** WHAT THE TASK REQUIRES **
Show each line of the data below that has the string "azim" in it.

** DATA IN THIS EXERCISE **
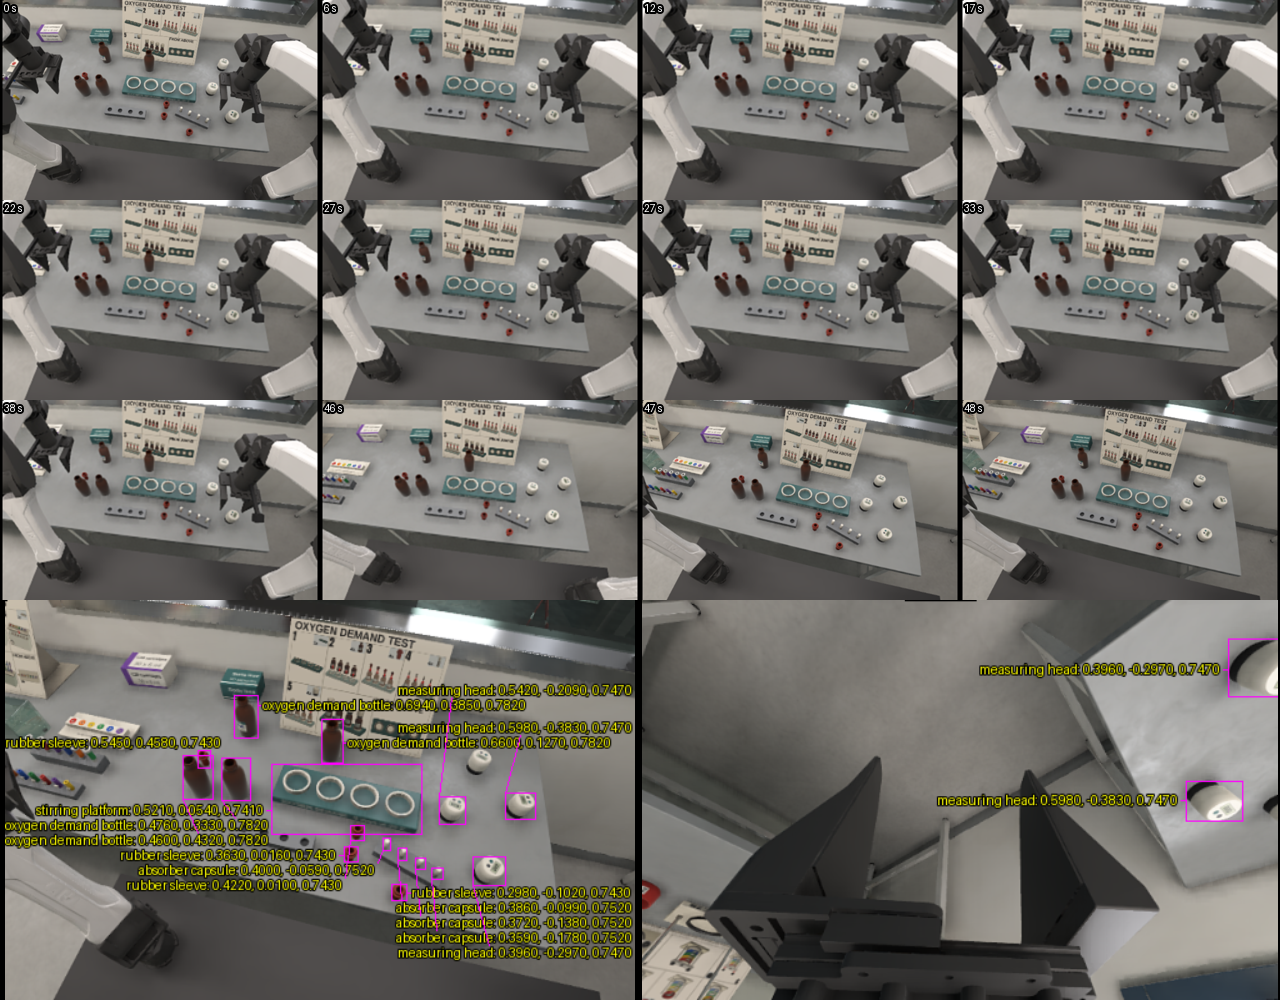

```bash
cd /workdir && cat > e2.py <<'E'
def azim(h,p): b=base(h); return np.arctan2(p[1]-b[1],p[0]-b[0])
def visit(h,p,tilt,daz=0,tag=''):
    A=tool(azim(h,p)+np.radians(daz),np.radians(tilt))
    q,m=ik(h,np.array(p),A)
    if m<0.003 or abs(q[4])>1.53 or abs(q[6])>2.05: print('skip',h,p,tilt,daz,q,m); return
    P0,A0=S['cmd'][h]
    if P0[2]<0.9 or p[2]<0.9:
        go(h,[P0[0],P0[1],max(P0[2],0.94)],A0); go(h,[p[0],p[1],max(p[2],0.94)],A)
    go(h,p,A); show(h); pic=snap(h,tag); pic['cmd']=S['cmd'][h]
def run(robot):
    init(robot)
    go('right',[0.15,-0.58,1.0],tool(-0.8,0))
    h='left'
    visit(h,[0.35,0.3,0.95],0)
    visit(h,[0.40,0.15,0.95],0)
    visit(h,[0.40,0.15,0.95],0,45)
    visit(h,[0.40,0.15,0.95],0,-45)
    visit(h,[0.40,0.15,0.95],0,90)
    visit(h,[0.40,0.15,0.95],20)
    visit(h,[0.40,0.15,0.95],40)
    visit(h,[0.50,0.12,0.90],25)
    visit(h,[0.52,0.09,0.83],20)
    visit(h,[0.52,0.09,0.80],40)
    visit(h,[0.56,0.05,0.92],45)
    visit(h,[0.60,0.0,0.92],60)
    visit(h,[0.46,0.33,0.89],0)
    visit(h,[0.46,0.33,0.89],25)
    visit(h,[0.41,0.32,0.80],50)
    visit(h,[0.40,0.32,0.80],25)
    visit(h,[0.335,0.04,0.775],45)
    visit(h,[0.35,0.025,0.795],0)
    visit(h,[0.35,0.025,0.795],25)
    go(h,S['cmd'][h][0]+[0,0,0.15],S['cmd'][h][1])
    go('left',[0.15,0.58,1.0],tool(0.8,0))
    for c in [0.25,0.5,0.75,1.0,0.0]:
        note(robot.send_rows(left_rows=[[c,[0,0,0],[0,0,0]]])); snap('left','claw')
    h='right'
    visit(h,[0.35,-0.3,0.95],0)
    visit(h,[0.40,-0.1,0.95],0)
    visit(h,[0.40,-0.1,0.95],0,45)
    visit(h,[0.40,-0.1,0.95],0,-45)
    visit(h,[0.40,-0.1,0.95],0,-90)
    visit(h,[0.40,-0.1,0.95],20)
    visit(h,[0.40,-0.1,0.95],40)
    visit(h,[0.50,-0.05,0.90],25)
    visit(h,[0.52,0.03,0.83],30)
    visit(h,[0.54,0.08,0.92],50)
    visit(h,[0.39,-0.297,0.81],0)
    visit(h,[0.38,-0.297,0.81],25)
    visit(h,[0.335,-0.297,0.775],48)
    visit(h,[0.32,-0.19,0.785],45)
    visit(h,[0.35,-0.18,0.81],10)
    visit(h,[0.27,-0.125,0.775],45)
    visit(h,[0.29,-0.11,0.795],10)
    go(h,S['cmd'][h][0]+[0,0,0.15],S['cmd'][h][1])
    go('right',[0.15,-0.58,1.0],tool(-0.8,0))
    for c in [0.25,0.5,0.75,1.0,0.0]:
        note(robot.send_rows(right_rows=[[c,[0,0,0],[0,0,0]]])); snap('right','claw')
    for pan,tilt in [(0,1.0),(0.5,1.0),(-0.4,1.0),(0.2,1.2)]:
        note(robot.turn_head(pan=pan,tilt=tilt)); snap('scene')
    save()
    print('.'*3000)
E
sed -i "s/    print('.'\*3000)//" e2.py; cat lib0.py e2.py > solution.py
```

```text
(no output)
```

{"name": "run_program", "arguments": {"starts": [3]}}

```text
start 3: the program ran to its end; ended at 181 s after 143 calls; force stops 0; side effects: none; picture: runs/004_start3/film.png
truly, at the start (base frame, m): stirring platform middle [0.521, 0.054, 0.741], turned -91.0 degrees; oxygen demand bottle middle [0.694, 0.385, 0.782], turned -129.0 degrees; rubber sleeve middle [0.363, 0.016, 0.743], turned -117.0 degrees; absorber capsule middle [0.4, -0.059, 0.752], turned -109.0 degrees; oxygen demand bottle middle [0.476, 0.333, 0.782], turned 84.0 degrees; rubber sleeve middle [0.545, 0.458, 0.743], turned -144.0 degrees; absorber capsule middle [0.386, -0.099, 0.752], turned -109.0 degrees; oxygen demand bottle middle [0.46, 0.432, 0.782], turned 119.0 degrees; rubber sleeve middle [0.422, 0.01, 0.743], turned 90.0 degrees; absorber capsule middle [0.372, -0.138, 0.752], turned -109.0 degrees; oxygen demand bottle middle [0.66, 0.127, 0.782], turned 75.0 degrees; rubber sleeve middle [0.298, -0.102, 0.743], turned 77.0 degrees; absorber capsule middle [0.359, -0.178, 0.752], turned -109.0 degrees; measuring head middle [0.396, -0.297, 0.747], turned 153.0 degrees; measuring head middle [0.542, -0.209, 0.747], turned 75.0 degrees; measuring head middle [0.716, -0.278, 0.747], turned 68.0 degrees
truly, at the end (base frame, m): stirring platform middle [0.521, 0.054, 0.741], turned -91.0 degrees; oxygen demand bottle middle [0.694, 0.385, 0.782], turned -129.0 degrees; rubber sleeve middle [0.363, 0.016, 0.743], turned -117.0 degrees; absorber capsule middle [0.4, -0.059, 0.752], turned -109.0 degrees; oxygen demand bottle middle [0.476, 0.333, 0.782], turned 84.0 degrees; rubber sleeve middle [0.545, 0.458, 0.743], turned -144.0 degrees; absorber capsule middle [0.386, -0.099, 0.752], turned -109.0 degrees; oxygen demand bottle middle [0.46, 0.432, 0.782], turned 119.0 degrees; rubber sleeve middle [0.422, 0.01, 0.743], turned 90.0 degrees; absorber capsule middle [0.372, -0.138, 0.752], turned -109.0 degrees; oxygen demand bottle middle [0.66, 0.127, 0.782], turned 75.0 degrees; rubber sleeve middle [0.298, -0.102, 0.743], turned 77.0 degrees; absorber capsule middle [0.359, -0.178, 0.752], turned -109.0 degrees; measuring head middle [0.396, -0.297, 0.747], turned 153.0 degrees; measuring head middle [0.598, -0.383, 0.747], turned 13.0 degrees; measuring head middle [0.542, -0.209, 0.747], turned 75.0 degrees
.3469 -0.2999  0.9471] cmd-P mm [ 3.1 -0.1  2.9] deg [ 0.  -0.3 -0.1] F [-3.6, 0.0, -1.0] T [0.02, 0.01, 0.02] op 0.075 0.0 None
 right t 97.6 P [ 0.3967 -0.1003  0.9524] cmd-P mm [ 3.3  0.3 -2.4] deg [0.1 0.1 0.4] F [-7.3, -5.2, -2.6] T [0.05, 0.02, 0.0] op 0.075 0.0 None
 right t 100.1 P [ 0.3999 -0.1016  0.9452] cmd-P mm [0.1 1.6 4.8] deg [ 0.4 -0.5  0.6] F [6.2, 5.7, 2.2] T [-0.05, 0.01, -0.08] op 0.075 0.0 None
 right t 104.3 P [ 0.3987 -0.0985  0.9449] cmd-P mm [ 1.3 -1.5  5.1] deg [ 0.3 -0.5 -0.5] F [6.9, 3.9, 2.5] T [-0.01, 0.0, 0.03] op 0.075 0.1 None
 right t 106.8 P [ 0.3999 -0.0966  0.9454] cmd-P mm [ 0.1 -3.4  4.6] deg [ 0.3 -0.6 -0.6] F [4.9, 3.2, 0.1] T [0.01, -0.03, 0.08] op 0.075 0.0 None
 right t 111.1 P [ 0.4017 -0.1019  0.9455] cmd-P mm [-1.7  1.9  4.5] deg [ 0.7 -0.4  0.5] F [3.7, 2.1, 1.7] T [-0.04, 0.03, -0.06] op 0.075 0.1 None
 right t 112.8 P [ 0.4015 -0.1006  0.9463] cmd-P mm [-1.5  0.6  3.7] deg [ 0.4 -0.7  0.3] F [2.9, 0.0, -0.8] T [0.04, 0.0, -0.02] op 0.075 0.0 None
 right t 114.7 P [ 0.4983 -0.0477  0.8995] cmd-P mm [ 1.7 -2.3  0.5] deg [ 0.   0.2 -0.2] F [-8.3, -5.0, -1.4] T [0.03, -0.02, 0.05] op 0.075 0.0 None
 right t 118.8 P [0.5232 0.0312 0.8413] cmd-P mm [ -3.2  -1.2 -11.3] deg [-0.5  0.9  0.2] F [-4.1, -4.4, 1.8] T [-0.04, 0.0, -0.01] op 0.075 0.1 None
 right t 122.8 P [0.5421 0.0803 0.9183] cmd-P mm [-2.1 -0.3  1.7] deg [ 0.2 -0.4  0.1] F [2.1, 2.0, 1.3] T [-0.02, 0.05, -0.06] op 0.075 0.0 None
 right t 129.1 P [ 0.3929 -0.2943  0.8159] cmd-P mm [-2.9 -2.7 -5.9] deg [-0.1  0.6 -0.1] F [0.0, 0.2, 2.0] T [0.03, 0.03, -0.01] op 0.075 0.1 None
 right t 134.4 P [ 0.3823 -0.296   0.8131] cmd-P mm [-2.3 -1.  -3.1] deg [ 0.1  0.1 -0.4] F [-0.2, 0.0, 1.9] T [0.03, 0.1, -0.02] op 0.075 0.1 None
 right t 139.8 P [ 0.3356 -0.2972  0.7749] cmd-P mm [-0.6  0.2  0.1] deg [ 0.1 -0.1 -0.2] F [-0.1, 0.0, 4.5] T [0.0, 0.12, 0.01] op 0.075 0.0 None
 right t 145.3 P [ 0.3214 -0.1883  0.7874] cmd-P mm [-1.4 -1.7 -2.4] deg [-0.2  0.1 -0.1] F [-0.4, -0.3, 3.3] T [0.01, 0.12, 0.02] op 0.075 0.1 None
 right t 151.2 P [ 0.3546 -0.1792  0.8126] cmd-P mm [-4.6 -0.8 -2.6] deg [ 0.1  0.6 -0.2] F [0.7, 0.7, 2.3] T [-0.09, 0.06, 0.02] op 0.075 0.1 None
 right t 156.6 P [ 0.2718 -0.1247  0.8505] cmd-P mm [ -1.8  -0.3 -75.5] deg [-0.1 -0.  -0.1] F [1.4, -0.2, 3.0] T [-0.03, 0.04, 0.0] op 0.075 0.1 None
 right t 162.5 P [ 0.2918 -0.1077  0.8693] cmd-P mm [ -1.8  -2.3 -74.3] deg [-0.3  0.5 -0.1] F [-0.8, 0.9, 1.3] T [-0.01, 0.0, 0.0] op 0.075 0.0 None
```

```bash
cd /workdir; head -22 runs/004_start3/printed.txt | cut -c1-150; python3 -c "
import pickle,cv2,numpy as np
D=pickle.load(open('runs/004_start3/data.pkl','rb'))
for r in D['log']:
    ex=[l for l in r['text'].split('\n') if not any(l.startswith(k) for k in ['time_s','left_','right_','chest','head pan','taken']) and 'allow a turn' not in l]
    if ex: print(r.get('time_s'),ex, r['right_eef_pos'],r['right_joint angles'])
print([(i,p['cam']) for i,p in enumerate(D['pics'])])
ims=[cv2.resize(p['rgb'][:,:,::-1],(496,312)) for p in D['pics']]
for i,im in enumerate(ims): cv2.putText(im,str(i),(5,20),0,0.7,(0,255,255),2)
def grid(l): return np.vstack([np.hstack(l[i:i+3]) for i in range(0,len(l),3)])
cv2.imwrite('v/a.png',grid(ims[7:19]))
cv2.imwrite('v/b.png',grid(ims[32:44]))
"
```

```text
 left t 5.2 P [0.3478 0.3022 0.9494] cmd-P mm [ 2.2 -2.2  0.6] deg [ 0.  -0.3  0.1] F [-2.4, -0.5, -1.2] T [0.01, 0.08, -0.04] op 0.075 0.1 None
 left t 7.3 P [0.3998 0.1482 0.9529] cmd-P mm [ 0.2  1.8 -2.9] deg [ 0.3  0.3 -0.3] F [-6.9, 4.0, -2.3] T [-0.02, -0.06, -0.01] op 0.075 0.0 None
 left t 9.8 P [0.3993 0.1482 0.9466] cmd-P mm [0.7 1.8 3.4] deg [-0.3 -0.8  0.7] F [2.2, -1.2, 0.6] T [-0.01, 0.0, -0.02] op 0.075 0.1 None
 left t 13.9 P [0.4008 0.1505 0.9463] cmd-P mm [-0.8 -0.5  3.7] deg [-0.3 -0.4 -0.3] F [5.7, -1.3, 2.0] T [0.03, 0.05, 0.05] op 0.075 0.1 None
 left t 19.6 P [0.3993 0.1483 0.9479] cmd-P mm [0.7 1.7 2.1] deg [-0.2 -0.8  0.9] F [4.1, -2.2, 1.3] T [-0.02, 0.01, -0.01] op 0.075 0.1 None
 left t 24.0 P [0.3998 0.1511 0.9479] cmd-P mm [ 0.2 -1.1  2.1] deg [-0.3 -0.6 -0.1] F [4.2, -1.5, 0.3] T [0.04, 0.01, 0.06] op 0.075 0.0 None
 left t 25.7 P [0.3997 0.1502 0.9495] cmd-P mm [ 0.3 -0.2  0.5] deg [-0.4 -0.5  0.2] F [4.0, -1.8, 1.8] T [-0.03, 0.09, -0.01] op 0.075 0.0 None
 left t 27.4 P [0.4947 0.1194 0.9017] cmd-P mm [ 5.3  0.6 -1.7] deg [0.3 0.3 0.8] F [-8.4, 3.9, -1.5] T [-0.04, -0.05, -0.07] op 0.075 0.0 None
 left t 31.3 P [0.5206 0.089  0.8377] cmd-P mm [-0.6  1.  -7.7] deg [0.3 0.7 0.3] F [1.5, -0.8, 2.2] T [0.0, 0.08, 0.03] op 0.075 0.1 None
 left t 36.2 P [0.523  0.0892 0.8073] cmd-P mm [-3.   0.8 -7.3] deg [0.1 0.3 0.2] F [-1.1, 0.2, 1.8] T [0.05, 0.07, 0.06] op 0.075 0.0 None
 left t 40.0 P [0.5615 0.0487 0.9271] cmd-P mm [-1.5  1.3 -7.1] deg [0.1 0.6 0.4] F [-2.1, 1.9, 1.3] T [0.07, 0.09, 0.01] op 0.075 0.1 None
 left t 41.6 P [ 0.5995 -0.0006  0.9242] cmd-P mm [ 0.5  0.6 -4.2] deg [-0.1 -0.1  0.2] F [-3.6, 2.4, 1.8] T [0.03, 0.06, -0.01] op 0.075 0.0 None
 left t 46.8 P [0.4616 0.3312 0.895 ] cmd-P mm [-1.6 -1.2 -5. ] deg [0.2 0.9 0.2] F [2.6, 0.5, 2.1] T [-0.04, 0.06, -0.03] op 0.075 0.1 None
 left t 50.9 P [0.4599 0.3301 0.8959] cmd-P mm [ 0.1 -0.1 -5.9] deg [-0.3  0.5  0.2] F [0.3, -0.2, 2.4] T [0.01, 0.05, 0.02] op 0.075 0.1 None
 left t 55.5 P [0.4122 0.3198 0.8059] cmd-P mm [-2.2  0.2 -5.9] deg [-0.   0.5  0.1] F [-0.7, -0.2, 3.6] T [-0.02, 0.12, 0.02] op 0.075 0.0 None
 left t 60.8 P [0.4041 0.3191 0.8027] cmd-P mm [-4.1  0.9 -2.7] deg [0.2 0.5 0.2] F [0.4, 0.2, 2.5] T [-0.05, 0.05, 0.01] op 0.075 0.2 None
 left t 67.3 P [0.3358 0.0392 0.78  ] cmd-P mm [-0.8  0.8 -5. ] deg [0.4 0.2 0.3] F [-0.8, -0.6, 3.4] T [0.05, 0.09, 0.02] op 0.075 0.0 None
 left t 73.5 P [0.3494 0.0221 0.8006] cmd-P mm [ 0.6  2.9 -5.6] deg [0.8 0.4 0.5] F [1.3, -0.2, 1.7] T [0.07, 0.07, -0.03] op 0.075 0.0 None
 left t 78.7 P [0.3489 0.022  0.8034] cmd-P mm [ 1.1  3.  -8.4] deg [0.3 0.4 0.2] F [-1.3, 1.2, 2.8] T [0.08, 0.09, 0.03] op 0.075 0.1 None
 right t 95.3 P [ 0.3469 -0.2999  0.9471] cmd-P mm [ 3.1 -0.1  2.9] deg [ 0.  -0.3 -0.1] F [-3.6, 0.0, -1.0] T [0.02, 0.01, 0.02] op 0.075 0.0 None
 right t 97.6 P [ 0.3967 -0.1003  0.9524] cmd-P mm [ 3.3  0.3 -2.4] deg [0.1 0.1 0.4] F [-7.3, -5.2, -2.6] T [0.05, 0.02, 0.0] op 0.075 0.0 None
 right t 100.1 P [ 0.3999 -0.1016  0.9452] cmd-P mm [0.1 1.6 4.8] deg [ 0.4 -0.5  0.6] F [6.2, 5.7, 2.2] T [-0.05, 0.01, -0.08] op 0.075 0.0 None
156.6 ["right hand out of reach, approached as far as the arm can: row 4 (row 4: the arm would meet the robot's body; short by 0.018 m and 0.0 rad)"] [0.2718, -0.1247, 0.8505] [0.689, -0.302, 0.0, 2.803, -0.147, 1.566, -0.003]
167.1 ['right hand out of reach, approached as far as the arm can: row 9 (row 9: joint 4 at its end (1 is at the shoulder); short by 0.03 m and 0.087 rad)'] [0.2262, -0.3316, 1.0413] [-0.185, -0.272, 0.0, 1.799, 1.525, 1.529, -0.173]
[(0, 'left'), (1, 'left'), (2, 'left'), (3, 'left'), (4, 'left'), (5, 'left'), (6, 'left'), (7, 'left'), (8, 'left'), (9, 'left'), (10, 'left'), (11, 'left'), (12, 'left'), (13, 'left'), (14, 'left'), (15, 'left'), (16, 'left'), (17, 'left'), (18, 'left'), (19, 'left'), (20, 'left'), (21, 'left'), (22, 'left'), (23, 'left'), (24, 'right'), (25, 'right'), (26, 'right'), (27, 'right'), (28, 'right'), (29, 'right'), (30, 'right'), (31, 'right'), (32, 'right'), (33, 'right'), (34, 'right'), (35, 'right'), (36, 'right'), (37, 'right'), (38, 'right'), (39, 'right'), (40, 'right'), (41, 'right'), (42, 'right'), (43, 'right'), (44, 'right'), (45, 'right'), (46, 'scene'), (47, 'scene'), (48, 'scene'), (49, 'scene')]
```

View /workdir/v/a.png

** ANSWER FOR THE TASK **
def azim(h,p): b=base(h); return np.arctan2(p[1]-b[1],p[0]-b[0])
    A=tool(azim(h,p)+np.radians(daz),np.radians(tilt))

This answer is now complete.